The DCs for the resin cements underneath the ceramic plates were examined using Fourier transform infrared spectroscopy (FT-IR) (1600 Series; PerkinElmer, Wellesley, MA, USA). We used only base paste from the base and catalyst of the Variolink N (Ivoclar Vivadent) to evaluate DC solely by light cure. We placed the base paste between two polyester strips, covered each one with a glass slide, and then pressed each firmly against another glass slide base to make a film as thin as possible; the cement film with the two polyester strips was approximately 50 µm thick in all specimens. We fabricated five resin cement films for each ceramic plate, placing each plate over a cement film with the polished surface of the plate facing upward. We placed the light guide tip of the light-curing unit directly onto the polished ceramic surface and light-cured the sample for 40 s. We performed the light curing directly on the resin cement films for the DC control group, which were not influenced by the ceramic plates. Fabrication of resin cement films and measurement of DC by FT-IR was performed in room temperature of dark room to avoid the additional polymerization progress by ambient light. All resin cement films were also kept in aluminum foil-covered petri dish until DC measurement.
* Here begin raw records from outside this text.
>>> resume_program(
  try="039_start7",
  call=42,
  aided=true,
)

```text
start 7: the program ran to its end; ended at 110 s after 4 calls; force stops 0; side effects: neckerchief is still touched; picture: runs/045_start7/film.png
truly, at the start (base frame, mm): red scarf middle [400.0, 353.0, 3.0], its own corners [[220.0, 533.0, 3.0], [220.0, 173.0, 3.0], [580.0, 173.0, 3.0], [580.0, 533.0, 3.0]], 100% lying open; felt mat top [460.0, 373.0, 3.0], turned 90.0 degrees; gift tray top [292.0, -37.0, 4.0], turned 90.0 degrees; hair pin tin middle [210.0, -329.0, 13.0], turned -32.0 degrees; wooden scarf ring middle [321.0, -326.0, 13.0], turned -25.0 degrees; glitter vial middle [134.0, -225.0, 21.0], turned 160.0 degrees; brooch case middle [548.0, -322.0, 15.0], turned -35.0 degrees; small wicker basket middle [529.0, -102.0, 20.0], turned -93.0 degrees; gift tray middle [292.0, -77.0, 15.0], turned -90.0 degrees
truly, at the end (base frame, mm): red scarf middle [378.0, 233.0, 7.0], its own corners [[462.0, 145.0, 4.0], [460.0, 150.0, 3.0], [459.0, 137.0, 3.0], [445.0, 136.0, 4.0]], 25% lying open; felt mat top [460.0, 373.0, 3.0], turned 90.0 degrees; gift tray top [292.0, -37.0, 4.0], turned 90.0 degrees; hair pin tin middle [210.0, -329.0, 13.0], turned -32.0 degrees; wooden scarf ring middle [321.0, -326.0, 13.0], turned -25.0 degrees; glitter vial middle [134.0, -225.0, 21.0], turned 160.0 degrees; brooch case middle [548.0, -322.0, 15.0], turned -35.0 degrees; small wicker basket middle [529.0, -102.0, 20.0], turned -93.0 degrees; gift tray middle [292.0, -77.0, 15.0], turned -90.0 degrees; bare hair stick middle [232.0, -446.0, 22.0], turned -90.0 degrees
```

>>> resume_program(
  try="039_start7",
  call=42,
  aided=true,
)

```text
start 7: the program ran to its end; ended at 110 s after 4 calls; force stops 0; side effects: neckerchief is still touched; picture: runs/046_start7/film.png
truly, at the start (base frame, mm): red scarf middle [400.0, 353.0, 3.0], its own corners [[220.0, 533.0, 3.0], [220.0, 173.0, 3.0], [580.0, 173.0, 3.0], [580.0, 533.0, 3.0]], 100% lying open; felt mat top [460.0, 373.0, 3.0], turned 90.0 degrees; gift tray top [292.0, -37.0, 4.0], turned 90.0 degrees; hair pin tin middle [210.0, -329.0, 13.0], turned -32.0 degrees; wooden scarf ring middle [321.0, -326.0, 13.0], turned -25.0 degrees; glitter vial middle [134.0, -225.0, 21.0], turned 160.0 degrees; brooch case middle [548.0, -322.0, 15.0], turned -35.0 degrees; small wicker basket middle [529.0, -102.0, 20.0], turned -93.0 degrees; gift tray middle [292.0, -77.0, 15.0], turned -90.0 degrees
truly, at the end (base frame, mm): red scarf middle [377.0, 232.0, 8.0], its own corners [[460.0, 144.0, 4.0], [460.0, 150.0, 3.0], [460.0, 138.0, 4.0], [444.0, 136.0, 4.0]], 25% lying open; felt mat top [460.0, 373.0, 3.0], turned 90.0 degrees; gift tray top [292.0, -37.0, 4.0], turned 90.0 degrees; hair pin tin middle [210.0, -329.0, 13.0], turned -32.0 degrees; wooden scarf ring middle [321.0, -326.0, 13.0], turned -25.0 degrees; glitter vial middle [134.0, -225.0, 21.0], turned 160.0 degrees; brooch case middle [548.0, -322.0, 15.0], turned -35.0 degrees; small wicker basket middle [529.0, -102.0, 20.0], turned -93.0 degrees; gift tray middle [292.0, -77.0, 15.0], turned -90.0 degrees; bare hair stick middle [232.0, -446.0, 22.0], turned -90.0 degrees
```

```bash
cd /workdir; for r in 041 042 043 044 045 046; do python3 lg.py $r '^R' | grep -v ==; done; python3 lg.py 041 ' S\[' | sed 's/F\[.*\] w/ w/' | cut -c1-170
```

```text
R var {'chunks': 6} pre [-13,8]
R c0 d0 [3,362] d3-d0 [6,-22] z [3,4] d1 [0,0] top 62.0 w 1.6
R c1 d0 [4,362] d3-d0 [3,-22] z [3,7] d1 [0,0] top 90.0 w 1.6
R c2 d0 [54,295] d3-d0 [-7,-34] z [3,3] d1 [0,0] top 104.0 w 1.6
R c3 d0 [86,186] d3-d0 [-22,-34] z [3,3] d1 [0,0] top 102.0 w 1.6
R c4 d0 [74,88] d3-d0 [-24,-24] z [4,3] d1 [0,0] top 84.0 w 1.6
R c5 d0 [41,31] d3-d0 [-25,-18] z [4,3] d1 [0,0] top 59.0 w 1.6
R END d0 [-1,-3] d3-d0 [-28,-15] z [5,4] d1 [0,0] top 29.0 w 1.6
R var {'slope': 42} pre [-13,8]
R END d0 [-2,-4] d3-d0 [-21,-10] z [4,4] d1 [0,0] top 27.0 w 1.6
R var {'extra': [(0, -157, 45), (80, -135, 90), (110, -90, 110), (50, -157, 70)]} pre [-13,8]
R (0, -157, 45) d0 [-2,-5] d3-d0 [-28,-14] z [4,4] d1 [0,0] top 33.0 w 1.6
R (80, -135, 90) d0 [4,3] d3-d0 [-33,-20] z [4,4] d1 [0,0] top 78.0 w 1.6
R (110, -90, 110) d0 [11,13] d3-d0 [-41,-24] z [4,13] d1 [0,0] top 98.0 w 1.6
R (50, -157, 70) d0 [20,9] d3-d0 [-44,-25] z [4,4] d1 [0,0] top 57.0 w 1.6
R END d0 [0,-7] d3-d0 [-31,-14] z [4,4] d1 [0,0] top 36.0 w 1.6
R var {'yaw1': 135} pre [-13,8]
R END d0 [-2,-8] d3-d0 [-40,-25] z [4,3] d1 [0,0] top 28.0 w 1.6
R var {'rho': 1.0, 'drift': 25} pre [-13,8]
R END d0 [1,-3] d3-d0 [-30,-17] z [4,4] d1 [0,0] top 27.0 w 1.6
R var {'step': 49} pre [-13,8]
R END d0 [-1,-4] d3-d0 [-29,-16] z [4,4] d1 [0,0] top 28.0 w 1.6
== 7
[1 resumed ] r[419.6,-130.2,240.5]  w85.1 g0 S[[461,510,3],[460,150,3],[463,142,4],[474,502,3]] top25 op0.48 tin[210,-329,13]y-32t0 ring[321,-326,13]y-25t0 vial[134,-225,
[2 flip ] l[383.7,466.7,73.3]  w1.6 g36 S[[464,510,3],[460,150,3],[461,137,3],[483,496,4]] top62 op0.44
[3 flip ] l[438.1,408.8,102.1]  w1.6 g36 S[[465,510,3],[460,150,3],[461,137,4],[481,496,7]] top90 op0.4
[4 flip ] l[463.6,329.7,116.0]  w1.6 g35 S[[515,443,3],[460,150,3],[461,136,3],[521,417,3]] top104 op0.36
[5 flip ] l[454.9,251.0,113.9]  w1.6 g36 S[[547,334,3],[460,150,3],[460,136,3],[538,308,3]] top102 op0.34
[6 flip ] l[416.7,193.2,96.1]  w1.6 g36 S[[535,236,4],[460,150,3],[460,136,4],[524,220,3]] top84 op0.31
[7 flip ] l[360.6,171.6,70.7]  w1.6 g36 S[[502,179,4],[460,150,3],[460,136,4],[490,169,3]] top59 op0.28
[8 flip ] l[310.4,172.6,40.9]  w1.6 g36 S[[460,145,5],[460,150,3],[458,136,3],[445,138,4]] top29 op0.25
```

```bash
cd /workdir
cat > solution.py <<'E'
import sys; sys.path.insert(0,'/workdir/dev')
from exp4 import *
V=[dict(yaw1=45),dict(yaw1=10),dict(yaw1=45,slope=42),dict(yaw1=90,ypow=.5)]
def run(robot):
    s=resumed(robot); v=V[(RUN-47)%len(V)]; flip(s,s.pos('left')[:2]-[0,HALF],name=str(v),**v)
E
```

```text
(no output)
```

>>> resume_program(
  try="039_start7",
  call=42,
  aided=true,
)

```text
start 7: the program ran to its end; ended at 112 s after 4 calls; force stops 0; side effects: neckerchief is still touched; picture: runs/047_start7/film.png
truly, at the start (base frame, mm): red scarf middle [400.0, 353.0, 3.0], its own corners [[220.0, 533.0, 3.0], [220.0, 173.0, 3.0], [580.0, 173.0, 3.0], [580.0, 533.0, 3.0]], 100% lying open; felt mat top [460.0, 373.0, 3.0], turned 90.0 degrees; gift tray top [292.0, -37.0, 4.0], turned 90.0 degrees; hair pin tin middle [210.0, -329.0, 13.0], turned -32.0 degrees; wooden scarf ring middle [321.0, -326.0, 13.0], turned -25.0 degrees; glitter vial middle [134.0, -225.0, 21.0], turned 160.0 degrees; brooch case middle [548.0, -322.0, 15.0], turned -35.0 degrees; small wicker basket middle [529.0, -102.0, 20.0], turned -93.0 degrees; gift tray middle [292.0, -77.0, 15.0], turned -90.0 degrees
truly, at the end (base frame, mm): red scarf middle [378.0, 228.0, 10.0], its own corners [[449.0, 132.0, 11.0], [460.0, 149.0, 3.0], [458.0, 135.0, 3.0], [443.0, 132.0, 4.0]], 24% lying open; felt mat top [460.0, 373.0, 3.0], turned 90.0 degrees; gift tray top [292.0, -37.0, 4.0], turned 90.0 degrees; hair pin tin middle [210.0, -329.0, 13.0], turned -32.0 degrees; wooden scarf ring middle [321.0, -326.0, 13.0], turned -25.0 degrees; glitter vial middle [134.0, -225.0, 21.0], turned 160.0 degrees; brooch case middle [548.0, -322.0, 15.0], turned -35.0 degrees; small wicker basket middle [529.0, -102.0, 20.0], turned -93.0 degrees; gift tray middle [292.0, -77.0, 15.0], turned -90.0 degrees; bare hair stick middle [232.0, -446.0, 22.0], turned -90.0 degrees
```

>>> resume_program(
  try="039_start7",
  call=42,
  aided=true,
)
Infrared spectra were collected between 1700 cm−1 and 1500 cm−1 in transmission mode under 4 cm−1 resolution and 30 scans. We calculated the DC using the standard baseline method, that is, by the changes in the ratios between the absorbance peaks corresponding to the aliphatic (1637 cm−1) and aromatic (1608 cm−1) carbon double bonds prior to and after polymerization. We used the absorbance intensities of aromatic C=C as internal references because the intensity does not change during the polymerization reaction. The DC was determined using the following equation:

$${\rm {DC}} \left( {{\% }} \right) = \\ \left[ {1 - \frac{{{\rm{abs}} \left( {{\rm{C}} = {{{\rm{C}}_{\rm{aliphatic}}}}} \right){\rm{/abs}} \left( {{\rm{C}} = {{{\rm{C}}_{{\rm{aromatic}}}}}} \right)\ {\rm{polymer}}}}{{{\rm{abs}} \left( {{\rm{C}} = {{{\rm{C}}_{{\rm{aliphatic}}}}}} \right)/{\rm{abs}} \left( {{\rm{C}} = {{{\rm{C}}_{{\rm{aromatic}}}}}} \right)\ {\rm{monomer}}}}} \right]\times 100,$$

where abs (C=Caromatic) is the height of the aromatic C=C bond peak and abs (C=Caliphatic) is the height of the aliphatic C=C bond peak for both cured and uncured resin cements.

Statistical analysis

We conducted two-way analysis of variance to evaluate the differences in the ceramics’ translucency parameters and light transmittance and the DC of the resin cement according to the ceramic type and thickness. We conducted multiple comparisons using the Bonferroni test, and we also ran Pearson’s correlation tests between the translucency parameter and light transmittance rate. For all of the analyses, we used the statistical software SPSS for Windows, v23.0 (IBM Corp., Chicago, IL, USA) with a 95% level of confidence.

Clinical relevance

Light transmittance differs by the glass ceramic type even in the same shade, which might significantly influence the clinical performance of the resin cements underneath ceramic restorations.